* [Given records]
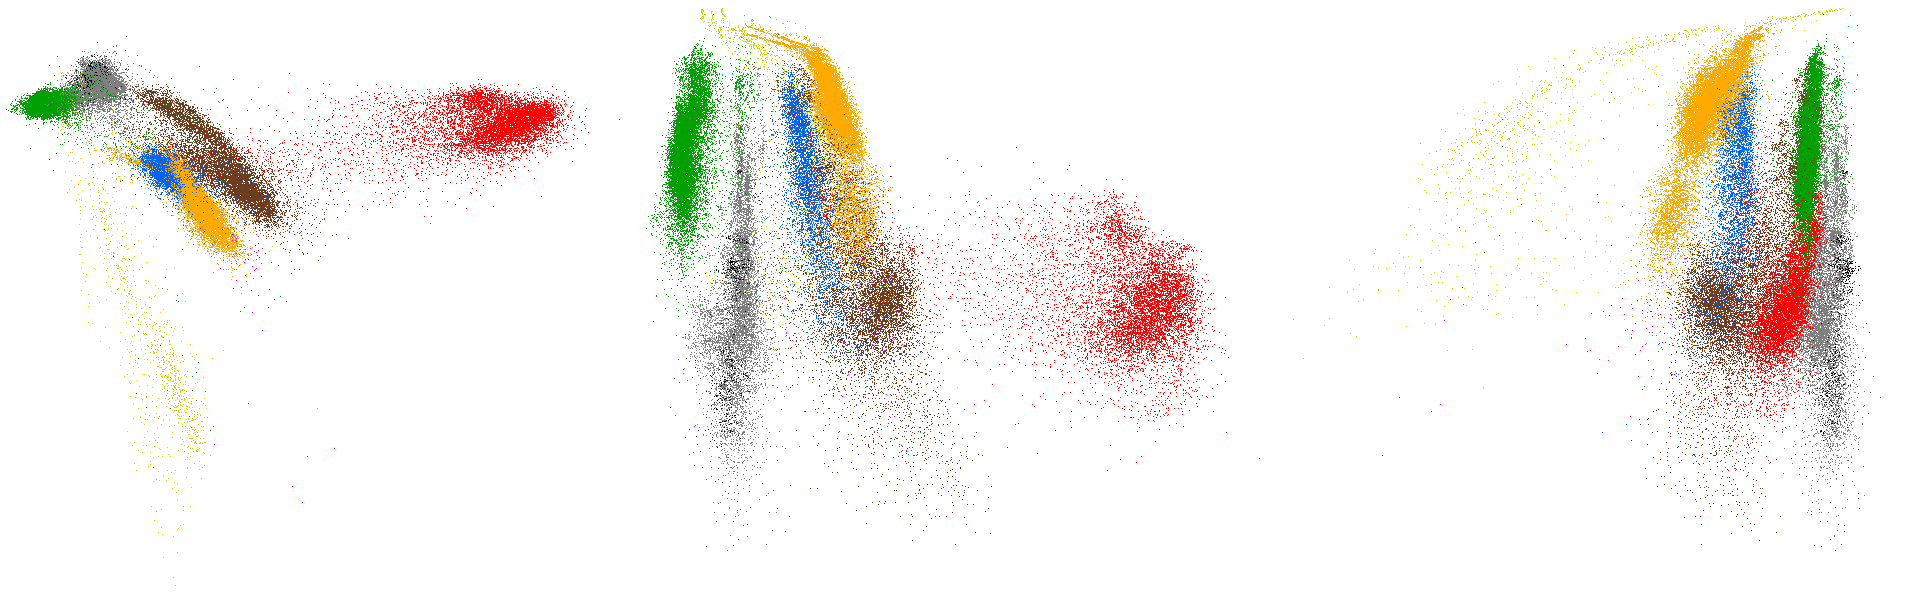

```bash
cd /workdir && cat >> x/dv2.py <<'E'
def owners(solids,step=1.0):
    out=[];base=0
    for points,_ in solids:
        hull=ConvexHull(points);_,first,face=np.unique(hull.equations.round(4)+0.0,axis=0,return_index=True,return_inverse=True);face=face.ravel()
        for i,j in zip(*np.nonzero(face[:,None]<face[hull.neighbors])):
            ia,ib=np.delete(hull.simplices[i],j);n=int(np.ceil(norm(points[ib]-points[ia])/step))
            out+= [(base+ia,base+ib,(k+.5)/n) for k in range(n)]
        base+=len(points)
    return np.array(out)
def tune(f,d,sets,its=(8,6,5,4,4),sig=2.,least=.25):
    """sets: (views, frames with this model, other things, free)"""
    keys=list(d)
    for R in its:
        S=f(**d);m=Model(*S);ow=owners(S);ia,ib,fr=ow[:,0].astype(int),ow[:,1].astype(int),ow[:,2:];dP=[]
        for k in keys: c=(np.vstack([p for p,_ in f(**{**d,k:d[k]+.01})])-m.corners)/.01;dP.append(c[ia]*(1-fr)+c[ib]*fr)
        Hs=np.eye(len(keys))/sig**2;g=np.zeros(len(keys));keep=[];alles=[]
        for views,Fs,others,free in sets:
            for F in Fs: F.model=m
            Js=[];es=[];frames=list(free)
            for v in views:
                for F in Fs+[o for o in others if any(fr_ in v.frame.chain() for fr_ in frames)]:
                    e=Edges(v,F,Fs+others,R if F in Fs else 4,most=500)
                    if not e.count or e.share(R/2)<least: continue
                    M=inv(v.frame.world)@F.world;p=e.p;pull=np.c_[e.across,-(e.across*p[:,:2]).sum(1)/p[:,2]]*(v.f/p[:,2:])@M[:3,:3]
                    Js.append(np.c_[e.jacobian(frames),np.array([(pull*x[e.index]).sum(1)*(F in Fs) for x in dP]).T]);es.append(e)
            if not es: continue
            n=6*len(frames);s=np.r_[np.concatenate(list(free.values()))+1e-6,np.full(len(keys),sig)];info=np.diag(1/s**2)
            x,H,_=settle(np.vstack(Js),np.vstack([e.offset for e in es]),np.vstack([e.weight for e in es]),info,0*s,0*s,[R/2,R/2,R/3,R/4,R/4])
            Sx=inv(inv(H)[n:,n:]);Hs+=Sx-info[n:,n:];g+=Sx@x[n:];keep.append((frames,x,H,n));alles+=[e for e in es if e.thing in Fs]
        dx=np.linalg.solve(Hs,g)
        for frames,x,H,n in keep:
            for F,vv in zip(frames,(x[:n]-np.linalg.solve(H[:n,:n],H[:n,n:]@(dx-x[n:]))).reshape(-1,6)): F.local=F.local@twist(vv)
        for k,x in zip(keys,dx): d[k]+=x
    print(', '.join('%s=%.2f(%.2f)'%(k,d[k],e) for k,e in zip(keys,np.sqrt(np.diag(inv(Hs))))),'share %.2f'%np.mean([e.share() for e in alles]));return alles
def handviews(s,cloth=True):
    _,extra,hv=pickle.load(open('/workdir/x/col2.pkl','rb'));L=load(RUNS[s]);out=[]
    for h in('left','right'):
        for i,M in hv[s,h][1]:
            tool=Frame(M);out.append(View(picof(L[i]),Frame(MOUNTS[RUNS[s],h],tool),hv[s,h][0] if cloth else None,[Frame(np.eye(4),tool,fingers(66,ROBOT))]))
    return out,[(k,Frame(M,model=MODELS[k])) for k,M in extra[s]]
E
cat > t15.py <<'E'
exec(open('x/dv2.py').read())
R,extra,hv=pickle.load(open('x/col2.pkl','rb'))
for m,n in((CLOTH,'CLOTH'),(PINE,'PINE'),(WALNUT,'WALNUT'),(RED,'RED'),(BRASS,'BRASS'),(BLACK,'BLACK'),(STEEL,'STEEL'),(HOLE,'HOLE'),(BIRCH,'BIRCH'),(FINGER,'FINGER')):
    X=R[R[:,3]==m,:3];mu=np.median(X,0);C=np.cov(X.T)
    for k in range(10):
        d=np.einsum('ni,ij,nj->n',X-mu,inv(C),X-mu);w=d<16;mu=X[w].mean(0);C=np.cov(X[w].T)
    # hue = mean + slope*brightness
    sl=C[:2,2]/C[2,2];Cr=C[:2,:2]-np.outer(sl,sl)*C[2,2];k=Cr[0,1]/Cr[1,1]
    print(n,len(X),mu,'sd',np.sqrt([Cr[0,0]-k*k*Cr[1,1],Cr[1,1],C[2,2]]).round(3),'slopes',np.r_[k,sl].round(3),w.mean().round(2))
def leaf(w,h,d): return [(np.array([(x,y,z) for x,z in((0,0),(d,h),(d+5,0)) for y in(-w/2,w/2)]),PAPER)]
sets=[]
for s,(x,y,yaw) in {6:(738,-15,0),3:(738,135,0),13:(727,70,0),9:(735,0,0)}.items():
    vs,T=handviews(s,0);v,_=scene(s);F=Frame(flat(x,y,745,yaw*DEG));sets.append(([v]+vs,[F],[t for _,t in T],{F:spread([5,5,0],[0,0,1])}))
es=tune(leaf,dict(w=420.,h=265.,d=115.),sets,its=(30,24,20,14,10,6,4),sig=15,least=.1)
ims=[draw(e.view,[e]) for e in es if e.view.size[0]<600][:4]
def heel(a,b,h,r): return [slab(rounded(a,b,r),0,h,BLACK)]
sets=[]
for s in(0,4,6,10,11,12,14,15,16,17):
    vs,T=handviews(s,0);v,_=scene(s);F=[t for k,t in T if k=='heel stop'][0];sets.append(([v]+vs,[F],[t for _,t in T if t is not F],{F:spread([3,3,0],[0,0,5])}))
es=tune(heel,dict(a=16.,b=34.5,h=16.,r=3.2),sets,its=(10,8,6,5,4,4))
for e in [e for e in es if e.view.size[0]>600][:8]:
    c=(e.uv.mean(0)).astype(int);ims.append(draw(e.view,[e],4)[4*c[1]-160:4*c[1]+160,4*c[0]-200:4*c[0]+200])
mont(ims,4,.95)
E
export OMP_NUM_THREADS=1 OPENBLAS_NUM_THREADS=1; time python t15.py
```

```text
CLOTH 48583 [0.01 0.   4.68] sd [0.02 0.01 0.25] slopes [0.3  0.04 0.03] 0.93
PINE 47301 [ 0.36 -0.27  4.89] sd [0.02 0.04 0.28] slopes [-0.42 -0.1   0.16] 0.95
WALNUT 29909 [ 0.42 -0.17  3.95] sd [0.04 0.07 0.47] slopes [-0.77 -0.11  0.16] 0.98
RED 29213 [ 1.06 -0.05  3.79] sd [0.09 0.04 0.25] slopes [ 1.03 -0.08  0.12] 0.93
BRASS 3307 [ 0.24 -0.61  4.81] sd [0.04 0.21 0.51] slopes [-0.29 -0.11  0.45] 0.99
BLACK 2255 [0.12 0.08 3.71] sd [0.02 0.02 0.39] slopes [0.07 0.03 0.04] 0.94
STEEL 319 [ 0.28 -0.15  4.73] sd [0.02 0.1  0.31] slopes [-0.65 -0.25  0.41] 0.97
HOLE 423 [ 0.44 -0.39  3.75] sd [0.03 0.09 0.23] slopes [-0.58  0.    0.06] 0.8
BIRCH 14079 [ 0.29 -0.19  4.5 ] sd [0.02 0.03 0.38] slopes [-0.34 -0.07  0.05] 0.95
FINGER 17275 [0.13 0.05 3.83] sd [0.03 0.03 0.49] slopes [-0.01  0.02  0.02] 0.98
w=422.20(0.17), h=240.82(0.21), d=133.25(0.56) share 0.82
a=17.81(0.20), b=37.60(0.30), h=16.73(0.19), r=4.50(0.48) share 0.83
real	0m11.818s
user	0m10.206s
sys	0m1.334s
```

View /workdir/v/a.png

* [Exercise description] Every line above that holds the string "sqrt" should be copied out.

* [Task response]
    print(', '.join('%s=%.2f(%.2f)'%(k,d[k],e) for k,e in zip(keys,np.sqrt(np.diag(inv(Hs))))),'share %.2f'%np.mean([e.share() for e in alles]));return alles
    print(n,len(X),mu,'sd',np.sqrt([Cr[0,0]-k*k*Cr[1,1],Cr[1,1],C[2,2]]).round(3),'slopes',np.r_[k,sl].round(3),w.mean().round(2))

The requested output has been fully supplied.